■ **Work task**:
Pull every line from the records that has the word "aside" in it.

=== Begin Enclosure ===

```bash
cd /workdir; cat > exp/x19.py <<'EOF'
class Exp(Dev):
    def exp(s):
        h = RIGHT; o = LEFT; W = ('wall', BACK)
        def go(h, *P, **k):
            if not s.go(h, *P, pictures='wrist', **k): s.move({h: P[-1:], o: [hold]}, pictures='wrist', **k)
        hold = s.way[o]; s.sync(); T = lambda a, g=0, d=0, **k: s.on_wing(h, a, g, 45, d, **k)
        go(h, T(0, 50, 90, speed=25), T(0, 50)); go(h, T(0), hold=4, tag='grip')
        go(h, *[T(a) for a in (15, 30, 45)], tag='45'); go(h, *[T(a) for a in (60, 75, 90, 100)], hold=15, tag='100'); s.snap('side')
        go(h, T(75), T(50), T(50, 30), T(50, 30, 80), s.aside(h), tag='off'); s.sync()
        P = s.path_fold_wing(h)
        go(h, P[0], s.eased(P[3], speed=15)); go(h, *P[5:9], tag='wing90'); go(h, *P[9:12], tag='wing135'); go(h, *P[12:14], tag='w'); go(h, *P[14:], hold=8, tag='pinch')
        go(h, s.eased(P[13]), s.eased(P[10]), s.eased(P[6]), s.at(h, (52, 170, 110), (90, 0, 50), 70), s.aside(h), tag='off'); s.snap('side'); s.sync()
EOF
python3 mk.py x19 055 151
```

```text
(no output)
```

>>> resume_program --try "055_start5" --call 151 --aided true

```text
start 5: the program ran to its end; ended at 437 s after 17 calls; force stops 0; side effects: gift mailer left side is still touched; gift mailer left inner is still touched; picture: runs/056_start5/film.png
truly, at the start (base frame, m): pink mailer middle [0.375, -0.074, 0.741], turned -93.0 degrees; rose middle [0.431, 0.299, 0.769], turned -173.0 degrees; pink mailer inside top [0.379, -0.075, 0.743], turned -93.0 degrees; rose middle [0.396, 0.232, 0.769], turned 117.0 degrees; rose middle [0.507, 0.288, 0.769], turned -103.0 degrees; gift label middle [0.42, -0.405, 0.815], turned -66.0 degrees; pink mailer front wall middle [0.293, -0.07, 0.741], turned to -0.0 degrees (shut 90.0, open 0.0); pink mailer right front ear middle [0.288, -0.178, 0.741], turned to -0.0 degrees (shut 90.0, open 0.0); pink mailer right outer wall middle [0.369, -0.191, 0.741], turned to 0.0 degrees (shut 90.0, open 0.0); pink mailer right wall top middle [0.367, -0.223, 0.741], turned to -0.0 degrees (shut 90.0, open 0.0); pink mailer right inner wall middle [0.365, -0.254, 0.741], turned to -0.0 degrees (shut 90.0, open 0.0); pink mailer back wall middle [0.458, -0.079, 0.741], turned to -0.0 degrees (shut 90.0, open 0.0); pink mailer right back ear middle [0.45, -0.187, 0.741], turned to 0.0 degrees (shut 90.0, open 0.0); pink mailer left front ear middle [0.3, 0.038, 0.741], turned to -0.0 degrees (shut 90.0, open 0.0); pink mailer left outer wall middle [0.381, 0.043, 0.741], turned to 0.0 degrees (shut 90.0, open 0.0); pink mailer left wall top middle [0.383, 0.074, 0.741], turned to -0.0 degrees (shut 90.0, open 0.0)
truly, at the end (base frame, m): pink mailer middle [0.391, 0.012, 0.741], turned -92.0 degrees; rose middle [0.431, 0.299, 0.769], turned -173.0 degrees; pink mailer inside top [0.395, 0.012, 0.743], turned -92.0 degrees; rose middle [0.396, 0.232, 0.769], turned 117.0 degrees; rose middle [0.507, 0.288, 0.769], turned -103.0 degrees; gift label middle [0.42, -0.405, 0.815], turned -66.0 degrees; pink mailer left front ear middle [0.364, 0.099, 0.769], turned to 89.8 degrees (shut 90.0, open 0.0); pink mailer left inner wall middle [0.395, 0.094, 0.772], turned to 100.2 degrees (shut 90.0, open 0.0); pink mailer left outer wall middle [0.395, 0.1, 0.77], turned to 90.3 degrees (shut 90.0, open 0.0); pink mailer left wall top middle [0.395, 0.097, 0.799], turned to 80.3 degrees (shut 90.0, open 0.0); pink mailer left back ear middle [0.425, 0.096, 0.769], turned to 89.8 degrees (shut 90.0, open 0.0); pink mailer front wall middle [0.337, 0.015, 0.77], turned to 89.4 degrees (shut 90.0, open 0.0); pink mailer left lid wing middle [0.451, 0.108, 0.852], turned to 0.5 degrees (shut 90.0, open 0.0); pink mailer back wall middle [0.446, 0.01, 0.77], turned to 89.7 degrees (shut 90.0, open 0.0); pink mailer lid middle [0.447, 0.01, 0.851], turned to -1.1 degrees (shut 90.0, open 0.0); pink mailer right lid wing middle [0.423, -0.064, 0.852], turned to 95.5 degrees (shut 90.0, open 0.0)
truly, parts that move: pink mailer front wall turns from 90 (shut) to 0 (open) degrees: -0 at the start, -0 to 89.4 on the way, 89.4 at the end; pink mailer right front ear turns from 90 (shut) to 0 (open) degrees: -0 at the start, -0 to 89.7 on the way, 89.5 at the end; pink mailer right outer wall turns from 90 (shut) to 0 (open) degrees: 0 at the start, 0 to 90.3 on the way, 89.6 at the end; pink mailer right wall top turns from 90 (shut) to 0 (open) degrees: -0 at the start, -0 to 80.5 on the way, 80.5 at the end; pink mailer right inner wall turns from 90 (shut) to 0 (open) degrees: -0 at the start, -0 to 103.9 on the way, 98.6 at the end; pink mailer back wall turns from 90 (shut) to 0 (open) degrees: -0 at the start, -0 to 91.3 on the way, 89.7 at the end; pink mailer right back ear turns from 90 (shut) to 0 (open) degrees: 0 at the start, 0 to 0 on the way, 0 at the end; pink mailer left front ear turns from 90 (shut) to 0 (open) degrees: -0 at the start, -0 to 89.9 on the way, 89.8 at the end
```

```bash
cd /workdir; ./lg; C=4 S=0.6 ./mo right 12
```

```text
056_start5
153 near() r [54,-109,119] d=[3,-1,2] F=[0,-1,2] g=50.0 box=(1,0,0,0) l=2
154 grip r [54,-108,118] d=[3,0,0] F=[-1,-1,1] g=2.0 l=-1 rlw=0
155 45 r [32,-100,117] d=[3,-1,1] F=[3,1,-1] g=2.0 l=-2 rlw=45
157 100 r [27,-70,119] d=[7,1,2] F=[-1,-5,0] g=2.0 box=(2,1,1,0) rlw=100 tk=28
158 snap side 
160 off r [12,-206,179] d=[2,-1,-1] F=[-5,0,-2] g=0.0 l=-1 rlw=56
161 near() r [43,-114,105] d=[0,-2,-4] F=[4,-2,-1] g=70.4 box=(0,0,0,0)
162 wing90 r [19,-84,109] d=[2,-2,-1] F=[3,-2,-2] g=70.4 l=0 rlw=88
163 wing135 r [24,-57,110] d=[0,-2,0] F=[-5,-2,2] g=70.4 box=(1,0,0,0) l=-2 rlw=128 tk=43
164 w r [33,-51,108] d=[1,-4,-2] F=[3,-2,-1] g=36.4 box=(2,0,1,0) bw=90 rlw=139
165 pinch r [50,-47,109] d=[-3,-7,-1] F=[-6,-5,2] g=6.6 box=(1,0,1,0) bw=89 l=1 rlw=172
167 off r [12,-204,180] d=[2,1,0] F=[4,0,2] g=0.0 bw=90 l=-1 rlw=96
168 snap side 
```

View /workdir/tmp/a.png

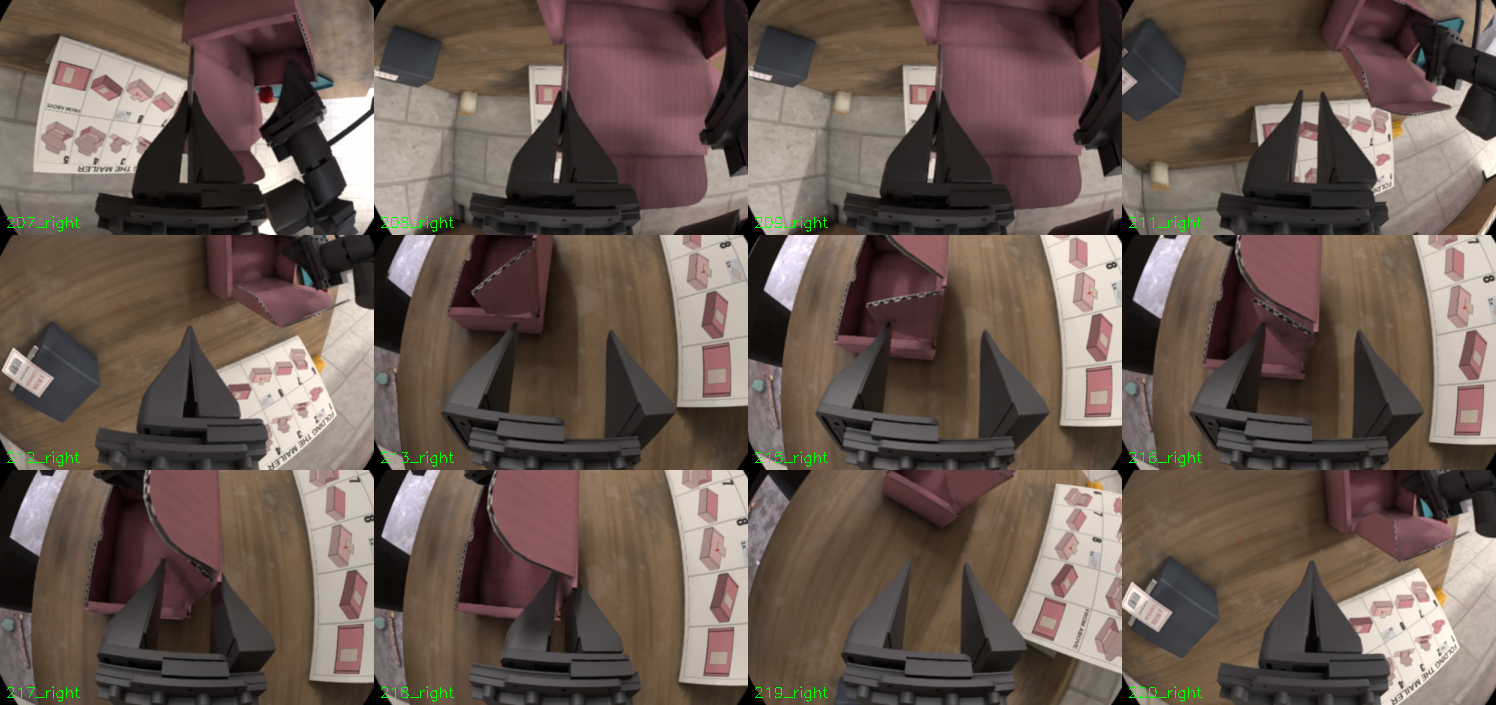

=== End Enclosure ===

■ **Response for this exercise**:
        go(h, T(75), T(50), T(50, 30), T(50, 30, 80), s.aside(h), tag='off'); s.sync()
        go(h, s.eased(P[13]), s.eased(P[10]), s.eased(P[6]), s.at(h, (52, 170, 110), (90, 0, 50), 70), s.aside(h), tag='off'); s.snap('side'); s.sync()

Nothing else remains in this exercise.